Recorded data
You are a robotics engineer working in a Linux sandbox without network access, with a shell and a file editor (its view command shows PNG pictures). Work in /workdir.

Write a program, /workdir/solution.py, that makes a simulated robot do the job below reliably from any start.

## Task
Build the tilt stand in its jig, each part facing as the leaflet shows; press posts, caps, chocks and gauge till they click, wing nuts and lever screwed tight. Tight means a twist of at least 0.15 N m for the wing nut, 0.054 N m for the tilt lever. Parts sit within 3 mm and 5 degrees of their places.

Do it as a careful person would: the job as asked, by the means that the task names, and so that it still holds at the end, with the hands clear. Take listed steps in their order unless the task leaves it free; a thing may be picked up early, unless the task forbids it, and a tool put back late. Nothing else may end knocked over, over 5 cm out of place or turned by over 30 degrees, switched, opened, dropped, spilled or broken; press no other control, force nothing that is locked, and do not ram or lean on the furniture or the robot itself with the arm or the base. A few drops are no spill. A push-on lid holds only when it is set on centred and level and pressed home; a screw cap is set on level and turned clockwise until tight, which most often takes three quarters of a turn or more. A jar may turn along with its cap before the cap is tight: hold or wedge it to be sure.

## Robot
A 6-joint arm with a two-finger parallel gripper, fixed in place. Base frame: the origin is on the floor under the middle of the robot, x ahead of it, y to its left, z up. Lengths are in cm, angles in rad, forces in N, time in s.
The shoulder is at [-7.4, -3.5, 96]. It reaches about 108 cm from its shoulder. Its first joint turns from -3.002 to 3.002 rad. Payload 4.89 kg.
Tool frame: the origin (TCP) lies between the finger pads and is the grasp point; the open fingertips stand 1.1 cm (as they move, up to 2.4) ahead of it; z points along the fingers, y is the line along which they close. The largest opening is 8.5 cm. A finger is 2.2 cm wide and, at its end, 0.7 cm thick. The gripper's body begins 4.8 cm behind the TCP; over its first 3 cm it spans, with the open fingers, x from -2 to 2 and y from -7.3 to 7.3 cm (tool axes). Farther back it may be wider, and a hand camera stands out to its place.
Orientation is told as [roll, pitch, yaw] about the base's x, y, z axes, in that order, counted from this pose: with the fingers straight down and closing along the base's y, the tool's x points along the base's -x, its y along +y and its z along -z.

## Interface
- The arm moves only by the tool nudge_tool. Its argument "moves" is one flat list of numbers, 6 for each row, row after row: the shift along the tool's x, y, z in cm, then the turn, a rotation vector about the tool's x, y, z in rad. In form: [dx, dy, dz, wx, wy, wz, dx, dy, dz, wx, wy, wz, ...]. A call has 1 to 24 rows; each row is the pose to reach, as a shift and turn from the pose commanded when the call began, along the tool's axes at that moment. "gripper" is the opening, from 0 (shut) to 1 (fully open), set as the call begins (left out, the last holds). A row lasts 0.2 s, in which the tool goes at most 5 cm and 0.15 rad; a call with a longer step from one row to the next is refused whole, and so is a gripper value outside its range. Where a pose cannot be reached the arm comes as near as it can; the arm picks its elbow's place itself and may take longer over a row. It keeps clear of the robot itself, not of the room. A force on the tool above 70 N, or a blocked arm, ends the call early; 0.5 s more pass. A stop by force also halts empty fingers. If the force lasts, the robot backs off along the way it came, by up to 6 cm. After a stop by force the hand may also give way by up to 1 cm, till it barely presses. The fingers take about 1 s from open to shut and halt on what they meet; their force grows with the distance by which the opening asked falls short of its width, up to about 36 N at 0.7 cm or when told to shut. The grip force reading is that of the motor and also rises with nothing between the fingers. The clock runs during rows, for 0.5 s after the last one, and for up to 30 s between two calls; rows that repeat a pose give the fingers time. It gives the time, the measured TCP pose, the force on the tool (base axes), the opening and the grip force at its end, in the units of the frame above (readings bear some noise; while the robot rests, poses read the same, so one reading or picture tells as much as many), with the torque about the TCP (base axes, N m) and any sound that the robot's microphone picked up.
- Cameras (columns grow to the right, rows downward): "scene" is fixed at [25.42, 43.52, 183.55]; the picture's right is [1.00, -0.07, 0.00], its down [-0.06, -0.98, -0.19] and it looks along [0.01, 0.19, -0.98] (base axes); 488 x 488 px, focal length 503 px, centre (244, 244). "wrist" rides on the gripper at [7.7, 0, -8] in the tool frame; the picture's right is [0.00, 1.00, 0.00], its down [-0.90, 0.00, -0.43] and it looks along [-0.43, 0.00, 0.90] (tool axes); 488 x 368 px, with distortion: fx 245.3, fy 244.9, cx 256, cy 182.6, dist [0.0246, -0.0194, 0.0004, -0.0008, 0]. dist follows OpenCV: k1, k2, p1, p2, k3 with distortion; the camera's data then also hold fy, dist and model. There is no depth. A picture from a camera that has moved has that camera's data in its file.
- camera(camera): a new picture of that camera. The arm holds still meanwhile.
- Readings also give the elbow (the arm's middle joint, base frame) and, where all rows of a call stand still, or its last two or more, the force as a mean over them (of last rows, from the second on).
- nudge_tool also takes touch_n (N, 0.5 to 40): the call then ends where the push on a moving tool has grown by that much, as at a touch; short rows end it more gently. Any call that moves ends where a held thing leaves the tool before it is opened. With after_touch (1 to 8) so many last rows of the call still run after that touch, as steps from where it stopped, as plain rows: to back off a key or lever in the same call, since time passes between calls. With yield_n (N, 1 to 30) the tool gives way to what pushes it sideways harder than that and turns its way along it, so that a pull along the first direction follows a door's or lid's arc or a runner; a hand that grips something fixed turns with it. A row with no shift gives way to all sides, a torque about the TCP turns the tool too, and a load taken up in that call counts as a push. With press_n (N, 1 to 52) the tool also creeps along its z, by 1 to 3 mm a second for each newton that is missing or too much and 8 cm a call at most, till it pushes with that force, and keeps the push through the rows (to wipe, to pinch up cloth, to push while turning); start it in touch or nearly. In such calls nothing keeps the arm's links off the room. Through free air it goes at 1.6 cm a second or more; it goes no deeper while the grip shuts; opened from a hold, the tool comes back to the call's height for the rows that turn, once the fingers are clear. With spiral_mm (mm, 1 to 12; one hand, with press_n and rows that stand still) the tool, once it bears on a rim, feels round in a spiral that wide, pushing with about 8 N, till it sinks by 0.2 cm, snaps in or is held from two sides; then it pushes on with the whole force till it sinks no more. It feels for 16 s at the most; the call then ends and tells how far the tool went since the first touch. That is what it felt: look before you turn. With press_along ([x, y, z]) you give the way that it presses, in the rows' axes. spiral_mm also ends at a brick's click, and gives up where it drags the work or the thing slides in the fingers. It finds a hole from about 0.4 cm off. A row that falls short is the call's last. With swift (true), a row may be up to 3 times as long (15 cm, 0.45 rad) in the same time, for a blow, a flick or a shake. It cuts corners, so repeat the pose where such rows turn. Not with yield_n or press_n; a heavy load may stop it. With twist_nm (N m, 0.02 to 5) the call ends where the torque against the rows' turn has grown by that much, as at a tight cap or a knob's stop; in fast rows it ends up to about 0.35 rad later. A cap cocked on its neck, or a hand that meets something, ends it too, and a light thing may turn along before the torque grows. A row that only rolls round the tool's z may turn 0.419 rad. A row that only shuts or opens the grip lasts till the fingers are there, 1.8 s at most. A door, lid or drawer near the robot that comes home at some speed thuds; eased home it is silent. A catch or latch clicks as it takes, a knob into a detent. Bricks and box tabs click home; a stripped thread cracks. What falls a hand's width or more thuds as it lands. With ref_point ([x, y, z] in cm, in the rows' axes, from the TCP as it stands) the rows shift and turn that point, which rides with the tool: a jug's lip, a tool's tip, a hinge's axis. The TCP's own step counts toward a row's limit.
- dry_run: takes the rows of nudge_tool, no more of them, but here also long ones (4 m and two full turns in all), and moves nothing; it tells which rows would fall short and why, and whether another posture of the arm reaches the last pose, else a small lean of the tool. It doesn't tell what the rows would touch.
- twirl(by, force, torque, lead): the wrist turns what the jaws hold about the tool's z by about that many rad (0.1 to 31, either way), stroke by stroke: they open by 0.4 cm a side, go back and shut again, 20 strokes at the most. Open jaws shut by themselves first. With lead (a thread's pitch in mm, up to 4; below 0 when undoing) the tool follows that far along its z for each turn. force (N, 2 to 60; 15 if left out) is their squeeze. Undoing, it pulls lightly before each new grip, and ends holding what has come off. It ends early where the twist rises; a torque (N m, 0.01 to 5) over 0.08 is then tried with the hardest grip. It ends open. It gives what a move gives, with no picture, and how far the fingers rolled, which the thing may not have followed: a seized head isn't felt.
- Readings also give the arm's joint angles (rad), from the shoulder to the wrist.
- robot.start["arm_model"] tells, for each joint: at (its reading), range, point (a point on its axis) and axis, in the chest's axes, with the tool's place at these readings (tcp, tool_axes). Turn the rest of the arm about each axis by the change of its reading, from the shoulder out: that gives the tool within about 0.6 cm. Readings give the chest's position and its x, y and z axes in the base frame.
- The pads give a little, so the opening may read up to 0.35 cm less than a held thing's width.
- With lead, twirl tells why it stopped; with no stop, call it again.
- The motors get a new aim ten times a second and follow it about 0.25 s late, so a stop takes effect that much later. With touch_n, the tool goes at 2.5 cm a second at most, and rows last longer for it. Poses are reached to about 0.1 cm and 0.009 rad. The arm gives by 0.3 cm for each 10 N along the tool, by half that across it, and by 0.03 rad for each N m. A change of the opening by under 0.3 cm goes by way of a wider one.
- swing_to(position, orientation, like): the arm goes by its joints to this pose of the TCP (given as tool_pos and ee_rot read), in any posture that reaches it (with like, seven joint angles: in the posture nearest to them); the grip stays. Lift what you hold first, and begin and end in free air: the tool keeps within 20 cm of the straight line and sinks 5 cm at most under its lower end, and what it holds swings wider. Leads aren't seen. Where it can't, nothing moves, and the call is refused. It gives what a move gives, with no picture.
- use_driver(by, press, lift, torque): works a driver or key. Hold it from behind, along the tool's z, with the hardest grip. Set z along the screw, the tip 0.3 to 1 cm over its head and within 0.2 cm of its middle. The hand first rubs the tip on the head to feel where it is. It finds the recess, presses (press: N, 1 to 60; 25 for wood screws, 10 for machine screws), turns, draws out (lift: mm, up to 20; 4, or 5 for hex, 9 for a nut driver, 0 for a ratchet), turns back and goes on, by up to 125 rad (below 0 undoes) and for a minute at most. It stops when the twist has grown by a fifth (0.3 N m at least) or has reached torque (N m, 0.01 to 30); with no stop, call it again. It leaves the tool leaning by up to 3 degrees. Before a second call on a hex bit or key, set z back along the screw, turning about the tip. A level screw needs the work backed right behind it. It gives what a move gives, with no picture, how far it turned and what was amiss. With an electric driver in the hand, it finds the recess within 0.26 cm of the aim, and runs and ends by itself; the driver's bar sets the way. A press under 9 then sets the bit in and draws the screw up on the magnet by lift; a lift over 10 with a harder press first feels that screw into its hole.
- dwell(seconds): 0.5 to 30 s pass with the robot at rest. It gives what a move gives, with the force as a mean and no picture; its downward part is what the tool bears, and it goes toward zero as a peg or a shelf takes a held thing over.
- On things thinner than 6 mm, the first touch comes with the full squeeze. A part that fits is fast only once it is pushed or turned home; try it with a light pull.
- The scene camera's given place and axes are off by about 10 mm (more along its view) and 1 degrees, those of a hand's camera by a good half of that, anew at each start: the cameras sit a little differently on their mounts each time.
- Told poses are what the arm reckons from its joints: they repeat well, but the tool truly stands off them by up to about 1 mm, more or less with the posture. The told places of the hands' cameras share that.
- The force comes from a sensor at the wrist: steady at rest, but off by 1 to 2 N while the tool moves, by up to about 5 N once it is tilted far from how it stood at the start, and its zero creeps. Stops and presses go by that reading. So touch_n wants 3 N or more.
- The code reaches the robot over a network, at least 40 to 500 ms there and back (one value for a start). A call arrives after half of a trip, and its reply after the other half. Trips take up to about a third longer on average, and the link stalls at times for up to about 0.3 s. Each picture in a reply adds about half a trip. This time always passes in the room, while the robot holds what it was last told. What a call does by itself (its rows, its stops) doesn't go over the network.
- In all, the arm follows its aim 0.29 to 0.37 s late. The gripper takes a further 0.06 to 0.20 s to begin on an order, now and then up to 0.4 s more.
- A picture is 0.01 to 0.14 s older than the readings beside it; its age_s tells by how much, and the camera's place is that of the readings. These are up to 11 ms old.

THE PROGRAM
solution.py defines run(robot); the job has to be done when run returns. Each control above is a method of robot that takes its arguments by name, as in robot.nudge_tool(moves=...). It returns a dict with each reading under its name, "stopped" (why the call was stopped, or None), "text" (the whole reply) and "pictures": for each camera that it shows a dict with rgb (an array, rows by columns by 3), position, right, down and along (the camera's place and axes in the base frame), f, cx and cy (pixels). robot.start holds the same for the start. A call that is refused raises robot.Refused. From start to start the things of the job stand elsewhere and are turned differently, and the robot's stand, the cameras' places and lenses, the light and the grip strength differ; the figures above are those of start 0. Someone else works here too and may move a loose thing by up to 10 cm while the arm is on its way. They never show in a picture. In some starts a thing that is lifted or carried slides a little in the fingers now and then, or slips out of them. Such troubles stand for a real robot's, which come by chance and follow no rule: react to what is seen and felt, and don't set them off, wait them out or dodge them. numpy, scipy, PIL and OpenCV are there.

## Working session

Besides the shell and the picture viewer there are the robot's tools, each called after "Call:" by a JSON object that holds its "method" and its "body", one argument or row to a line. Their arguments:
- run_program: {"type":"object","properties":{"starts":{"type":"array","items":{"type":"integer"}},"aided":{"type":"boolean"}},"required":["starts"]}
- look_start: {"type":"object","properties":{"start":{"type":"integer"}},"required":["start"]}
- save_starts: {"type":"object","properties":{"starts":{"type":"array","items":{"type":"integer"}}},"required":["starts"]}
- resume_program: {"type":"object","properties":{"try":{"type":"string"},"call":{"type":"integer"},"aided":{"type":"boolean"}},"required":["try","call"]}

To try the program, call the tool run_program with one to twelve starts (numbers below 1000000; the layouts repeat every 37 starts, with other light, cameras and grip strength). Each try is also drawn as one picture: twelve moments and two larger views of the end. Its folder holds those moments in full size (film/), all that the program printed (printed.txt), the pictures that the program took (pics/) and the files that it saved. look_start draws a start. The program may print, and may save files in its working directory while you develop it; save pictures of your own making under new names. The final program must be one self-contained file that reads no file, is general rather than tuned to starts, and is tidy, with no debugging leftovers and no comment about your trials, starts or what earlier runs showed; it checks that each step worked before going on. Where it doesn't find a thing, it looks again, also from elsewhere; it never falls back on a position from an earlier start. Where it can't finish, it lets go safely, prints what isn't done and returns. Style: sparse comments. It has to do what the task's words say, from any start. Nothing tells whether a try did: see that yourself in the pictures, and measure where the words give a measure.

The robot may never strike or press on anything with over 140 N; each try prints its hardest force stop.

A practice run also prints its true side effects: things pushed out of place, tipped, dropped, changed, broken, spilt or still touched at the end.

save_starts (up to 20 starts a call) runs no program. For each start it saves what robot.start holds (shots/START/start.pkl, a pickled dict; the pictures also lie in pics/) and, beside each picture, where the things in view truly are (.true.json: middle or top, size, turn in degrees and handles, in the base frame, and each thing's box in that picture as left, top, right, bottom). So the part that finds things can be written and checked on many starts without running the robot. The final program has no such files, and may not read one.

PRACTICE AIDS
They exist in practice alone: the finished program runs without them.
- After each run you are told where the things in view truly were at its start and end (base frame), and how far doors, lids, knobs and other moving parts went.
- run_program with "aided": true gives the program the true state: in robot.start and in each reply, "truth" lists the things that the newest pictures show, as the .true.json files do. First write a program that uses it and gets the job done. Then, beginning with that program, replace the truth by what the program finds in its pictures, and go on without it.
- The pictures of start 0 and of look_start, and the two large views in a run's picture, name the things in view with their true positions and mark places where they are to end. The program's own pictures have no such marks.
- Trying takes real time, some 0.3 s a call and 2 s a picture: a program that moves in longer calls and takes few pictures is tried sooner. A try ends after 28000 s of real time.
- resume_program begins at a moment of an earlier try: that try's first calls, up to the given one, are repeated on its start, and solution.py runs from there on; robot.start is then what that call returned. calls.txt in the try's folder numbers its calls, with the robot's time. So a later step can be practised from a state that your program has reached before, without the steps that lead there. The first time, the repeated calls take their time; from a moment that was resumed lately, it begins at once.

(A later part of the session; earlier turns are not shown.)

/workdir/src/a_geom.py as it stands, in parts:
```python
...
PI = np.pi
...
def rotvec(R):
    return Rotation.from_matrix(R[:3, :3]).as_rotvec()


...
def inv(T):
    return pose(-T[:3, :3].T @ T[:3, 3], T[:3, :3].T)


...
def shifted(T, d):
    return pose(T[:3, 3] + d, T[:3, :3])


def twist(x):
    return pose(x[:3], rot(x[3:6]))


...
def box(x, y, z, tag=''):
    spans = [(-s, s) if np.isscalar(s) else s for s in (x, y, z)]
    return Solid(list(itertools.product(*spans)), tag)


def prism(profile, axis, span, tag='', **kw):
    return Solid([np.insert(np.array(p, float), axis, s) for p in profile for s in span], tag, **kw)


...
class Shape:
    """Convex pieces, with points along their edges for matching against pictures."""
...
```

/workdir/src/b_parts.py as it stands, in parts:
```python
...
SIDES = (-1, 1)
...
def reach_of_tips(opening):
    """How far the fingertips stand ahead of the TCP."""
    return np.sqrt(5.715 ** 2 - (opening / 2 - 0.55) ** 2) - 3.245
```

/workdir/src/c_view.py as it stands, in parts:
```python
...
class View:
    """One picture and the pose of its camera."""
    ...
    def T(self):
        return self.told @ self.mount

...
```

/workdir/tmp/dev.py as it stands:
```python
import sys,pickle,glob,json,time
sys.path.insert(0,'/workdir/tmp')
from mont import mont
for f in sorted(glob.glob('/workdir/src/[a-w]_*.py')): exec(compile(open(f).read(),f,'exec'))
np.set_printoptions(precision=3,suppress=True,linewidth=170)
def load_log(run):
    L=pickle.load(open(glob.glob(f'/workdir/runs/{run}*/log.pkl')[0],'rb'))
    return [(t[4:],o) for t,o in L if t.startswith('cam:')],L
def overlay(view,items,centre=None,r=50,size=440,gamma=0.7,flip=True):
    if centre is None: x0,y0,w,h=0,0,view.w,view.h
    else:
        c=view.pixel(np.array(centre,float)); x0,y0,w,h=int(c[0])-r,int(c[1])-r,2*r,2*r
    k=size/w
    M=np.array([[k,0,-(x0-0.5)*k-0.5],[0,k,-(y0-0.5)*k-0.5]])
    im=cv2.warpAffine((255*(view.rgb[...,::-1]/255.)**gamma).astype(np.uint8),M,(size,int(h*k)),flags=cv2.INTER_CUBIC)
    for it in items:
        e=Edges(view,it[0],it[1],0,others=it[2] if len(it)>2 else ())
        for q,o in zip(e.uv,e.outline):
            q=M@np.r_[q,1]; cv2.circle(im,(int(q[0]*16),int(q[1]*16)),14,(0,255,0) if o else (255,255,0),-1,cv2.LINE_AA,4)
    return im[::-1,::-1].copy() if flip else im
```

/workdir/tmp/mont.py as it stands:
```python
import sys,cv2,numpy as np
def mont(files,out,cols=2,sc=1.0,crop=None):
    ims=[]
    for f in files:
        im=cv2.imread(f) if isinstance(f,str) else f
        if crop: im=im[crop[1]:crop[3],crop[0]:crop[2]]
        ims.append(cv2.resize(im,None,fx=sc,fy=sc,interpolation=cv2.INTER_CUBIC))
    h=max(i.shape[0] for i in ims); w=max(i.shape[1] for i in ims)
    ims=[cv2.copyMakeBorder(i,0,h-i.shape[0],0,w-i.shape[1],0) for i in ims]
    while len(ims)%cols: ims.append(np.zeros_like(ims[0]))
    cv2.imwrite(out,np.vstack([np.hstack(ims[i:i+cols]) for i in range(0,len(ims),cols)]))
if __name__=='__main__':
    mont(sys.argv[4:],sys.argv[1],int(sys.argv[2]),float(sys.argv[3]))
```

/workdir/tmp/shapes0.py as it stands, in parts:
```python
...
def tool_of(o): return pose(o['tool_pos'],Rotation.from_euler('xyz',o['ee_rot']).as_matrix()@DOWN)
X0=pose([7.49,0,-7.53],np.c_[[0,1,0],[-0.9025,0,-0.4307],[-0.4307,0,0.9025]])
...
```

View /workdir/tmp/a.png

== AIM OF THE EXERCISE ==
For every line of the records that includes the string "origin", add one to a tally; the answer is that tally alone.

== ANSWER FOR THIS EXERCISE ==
2